The next room focuses on the so-called “pull and push factors” in migration. That is, incentives for attracting workers away from their homeland, e.g. to work in colonies or the various “gold rushes”. A prime example of a territory to which this applied is of course North America, especially the USA. In contrast, persecution, poverty and violence can drive people away from their homelands. The artefacts in this room seem rather arbitrary, and are arbitrarily placed too, namely glued to the walls, i.e. at 90 degree angles to the floor, or hanging from the ceiling … bicycles, toys, tools, shopping trolleys – not all of it makes immediate sense. There are also audio stations where you can listen to selected individuals’ personal stories.
  
The largest item here is a “Trabbi” passenger car from the GDR. This presumably to stand symbolically for the many GDR citizens who fled (or attempted to flee) to the West. The whole approach is global and pan-historical, from the early 19th century to contemporary refugee crises in Europe and displaced persons in current conflict zones such as Syria and Afghanistan. While this seems a bit jumpy and incoherent, it is all tied together by the many epoch-independent factors such as social inequality, racism, natural disasters, repression and persecution, war, hunger, and even slavery.
  
It is also in this section that the first of the several “Simigrant” stations can be found (a blend of ‘simulation’ and ‘migrant’, I take it). These are interactive machines into which you can insert a “travel document” (I assume you get that at the ticket desk) and start an interactive game about various migration scenarios. This is aimed at 9- to 14-year-old children. Needless to say, as I fall so far outside that demographic I did not test this and hence can’t say whether or how this “Simigrant” experience works.
  
The role of the shipping companies is a topic in the next section about “Enticements and Promises”. Of course the growing numbers of people willing to cross the Atlantic to the Americas provided a lucrative business, not least for the Hamburg-based HAPAG (see above). Initially passengers had very little comfort on board of ships that were primarily freighters. But these were gradually superseded by dedicated passenger ships.
  
This section also includes the story of the "Cimbria", a steamer that sank in 1883 with over 400 emigrants on board. A fragment of the ship salvaged from the seabed in 1974, as well as varoous crockeryy items found in the wreck, are on display, amongst more nautical-themed exhibits.
  
The next sections are entitled “Origins” and “What we leave behind”. Various panels and screens outline the phases of migration by country (Britain, Ireland, Germany, Russia, Austria-Hungary, Italy, and so forth).

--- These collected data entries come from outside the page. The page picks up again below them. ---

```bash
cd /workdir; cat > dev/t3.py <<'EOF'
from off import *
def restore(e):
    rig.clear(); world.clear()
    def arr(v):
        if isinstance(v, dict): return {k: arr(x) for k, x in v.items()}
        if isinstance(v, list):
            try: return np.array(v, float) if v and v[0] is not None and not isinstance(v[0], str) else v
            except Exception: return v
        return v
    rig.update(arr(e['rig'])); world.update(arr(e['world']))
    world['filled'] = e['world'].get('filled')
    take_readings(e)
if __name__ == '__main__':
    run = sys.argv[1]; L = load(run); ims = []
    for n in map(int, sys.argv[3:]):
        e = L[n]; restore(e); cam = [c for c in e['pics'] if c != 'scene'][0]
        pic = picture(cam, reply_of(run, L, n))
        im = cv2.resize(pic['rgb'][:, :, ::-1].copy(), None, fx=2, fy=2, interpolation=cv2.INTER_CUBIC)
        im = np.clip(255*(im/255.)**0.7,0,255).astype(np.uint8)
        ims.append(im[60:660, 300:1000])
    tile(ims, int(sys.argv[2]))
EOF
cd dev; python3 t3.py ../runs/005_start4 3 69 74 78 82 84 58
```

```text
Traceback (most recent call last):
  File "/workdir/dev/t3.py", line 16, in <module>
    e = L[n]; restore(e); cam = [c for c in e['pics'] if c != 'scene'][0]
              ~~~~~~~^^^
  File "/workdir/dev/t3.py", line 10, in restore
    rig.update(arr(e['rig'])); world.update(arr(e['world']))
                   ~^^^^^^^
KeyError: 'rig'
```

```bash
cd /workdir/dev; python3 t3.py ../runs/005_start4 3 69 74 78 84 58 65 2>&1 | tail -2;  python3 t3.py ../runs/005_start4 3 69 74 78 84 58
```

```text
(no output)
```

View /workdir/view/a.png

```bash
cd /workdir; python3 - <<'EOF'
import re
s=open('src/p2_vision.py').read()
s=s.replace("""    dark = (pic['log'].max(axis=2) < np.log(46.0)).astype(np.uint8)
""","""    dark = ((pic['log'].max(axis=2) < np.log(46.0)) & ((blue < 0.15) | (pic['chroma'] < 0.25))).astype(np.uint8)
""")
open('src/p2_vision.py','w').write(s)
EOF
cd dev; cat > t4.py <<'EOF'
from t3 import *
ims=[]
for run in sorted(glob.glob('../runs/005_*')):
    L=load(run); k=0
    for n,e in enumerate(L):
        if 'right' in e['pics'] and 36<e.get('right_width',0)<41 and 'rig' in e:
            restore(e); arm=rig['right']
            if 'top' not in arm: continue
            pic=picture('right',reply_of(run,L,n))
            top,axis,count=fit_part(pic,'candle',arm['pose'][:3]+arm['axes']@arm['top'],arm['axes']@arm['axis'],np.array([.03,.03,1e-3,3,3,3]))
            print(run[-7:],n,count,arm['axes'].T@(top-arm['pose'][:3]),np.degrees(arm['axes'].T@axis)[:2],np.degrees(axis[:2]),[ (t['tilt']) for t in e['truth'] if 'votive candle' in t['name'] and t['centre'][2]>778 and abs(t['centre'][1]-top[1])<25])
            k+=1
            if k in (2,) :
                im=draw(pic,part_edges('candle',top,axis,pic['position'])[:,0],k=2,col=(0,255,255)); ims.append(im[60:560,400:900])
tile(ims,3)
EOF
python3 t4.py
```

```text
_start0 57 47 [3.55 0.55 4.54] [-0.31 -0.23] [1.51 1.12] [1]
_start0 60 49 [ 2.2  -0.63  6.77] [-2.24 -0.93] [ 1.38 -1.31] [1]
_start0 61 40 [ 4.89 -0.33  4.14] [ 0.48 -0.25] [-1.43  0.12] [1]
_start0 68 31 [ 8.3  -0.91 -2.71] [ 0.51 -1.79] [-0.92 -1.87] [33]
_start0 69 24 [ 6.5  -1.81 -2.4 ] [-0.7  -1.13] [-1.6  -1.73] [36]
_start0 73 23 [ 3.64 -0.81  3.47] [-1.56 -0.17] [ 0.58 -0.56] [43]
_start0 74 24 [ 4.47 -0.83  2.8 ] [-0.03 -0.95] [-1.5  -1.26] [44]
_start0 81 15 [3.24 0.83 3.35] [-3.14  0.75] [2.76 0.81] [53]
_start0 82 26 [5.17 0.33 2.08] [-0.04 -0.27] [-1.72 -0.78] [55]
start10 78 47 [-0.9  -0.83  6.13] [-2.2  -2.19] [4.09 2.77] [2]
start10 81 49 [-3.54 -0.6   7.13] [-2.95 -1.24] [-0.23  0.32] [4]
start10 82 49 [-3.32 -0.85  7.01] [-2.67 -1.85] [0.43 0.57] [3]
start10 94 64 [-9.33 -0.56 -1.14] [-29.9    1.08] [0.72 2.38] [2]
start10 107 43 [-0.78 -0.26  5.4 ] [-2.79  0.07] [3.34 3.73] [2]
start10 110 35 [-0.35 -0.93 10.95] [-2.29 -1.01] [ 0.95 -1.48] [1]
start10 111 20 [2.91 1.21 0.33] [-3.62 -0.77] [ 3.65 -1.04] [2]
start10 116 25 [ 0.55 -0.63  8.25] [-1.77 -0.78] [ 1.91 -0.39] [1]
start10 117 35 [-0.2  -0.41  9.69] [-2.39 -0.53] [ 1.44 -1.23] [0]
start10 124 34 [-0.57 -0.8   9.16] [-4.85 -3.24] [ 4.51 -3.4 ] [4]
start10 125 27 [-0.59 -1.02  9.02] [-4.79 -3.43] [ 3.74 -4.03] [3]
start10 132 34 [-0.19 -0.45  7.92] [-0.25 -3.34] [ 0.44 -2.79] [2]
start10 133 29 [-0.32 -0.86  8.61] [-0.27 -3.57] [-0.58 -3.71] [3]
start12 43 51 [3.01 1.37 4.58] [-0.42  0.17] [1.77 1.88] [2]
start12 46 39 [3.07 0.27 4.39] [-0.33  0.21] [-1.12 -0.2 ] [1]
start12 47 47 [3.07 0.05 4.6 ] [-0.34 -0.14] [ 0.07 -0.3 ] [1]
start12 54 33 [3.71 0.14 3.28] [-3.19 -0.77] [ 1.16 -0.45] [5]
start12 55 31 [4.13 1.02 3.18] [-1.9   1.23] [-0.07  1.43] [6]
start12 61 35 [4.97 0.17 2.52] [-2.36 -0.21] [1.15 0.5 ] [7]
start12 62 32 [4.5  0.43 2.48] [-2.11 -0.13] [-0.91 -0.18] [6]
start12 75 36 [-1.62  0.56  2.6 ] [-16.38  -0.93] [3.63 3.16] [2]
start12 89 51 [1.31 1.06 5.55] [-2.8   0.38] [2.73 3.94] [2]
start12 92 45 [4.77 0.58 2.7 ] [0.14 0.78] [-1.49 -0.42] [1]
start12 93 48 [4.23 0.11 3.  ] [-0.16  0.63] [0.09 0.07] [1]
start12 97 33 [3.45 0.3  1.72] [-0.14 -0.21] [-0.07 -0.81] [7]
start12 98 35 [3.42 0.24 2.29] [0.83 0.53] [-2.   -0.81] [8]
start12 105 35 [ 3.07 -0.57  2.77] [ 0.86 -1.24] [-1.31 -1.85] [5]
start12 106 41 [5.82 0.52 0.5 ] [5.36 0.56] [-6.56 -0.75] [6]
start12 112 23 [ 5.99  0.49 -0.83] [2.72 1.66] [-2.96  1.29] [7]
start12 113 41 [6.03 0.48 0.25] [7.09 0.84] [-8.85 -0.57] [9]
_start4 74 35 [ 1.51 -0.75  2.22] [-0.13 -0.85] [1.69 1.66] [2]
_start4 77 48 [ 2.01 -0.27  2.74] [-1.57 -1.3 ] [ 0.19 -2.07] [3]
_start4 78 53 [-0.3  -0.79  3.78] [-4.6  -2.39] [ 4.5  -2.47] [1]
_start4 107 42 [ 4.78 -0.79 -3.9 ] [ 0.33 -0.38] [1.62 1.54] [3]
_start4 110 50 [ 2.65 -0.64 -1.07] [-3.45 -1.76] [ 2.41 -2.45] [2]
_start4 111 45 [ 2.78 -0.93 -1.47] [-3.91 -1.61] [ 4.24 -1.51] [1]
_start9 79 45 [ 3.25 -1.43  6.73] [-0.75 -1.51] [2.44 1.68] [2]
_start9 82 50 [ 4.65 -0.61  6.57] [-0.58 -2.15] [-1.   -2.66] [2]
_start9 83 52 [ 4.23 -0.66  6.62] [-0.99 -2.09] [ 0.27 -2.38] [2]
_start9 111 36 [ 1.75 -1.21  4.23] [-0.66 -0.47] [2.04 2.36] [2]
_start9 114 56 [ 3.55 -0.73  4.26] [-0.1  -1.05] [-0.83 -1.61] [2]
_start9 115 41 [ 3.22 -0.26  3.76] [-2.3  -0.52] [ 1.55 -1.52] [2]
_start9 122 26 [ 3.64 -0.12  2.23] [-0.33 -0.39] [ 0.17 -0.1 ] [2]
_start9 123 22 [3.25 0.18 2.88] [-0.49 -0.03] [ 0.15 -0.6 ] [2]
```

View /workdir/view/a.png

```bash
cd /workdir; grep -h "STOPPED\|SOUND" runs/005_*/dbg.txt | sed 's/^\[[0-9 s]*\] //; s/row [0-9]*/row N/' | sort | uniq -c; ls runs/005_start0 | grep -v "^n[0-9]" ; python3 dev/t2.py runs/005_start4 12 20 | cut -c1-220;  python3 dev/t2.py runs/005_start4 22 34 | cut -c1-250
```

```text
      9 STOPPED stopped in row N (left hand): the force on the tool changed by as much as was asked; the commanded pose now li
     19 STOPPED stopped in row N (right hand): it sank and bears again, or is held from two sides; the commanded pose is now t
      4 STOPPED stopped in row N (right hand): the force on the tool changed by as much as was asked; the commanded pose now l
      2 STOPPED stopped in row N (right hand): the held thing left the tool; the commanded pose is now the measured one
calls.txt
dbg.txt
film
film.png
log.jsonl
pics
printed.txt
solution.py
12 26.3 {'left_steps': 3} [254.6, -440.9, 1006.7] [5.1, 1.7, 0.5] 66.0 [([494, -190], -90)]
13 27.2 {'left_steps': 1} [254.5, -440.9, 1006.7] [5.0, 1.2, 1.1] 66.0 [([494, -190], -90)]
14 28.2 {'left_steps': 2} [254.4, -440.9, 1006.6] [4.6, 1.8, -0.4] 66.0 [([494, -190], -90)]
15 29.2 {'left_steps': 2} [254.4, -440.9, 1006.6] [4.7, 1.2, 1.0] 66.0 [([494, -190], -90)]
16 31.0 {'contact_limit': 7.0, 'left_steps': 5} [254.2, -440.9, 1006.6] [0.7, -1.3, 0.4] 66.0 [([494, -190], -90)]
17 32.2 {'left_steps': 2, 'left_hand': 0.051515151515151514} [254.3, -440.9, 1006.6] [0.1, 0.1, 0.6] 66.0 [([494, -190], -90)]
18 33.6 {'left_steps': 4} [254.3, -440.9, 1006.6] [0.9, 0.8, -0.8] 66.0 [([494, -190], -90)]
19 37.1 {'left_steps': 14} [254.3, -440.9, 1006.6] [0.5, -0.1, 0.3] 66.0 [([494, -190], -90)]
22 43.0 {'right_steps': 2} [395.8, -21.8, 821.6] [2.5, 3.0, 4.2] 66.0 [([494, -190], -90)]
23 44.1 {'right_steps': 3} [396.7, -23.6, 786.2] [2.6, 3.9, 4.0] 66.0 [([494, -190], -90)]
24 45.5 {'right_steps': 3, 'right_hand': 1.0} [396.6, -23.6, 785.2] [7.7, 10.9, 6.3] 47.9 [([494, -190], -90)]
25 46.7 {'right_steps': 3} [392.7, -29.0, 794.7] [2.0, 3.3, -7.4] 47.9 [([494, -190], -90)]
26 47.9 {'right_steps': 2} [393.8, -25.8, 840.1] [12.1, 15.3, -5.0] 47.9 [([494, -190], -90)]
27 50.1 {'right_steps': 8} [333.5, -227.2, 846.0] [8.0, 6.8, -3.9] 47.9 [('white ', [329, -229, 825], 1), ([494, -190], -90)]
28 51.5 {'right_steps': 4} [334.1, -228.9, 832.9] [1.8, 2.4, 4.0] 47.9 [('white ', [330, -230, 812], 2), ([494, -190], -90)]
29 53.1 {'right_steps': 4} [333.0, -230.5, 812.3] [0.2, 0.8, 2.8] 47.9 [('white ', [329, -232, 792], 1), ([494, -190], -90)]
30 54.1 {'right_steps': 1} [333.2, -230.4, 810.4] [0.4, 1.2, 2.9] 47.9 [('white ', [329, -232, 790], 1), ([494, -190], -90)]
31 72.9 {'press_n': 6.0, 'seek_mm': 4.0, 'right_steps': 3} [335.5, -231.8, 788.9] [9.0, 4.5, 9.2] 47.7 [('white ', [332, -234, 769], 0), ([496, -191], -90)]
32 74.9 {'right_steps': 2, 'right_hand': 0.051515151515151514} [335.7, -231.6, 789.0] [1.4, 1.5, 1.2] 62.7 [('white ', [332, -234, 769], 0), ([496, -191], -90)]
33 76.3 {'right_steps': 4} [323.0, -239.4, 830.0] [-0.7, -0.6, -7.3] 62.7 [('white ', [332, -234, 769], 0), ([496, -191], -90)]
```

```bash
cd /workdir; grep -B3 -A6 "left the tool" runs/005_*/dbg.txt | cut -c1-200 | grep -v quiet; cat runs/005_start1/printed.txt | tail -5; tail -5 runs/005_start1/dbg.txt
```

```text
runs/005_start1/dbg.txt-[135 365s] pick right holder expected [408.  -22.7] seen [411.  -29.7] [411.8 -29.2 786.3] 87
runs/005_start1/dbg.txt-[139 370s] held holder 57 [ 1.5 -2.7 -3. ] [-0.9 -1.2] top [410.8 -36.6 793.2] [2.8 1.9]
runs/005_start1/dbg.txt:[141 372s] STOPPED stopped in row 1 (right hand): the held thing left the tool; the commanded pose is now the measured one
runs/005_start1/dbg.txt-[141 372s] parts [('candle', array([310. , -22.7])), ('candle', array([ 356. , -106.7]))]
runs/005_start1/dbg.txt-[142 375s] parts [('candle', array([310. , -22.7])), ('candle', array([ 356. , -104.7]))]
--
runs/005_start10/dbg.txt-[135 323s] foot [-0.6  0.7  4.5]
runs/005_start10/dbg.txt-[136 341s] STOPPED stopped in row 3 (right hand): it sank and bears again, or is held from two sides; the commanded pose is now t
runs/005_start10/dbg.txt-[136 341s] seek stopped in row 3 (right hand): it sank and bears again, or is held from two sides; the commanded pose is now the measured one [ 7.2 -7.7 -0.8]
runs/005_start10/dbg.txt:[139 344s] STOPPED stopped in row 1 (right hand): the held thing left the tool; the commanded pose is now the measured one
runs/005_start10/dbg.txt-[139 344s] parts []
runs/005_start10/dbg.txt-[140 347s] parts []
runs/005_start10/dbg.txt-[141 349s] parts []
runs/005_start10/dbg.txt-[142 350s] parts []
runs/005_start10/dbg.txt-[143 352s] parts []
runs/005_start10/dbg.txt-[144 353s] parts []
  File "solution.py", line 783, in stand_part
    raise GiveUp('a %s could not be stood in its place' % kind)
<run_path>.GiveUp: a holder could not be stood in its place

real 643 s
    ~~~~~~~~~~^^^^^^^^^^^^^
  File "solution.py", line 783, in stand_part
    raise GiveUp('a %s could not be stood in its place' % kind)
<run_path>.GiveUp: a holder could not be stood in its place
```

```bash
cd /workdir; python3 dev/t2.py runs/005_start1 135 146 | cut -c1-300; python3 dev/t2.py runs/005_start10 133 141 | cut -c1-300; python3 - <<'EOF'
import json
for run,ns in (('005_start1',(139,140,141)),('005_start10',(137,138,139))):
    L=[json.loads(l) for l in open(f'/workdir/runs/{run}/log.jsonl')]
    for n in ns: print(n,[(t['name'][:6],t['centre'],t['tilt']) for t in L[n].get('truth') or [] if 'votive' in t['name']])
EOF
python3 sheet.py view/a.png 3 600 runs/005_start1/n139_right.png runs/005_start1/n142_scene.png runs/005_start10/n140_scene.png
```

Again there are loads of luggage items on display, dummy migrants, and various items glued to the wall, such as hats, rugs and chairs. In one corner is a replica of a motorcycle that was given to a Portuguese “Gastarbeiter” (‘guest worker’) who in 1964 was the one millionth such worker to come to West Germany. Less than ten years later the call for migrant workers had ended in Germany and immigration was tightened up.
  
The eighth and central section of the museum is called “Departure and Journey” and it’s here that the largest exhibit is to be found: a mock ship’s bow sitting in a shallow pond of water. It’s not quite as convincing as the much larger and more natural equivalent at the German Emigration Center in Bremerhaven, but still. At BallinStadt the hull has holes through which you can see various photos from migration scenes around the world and through history.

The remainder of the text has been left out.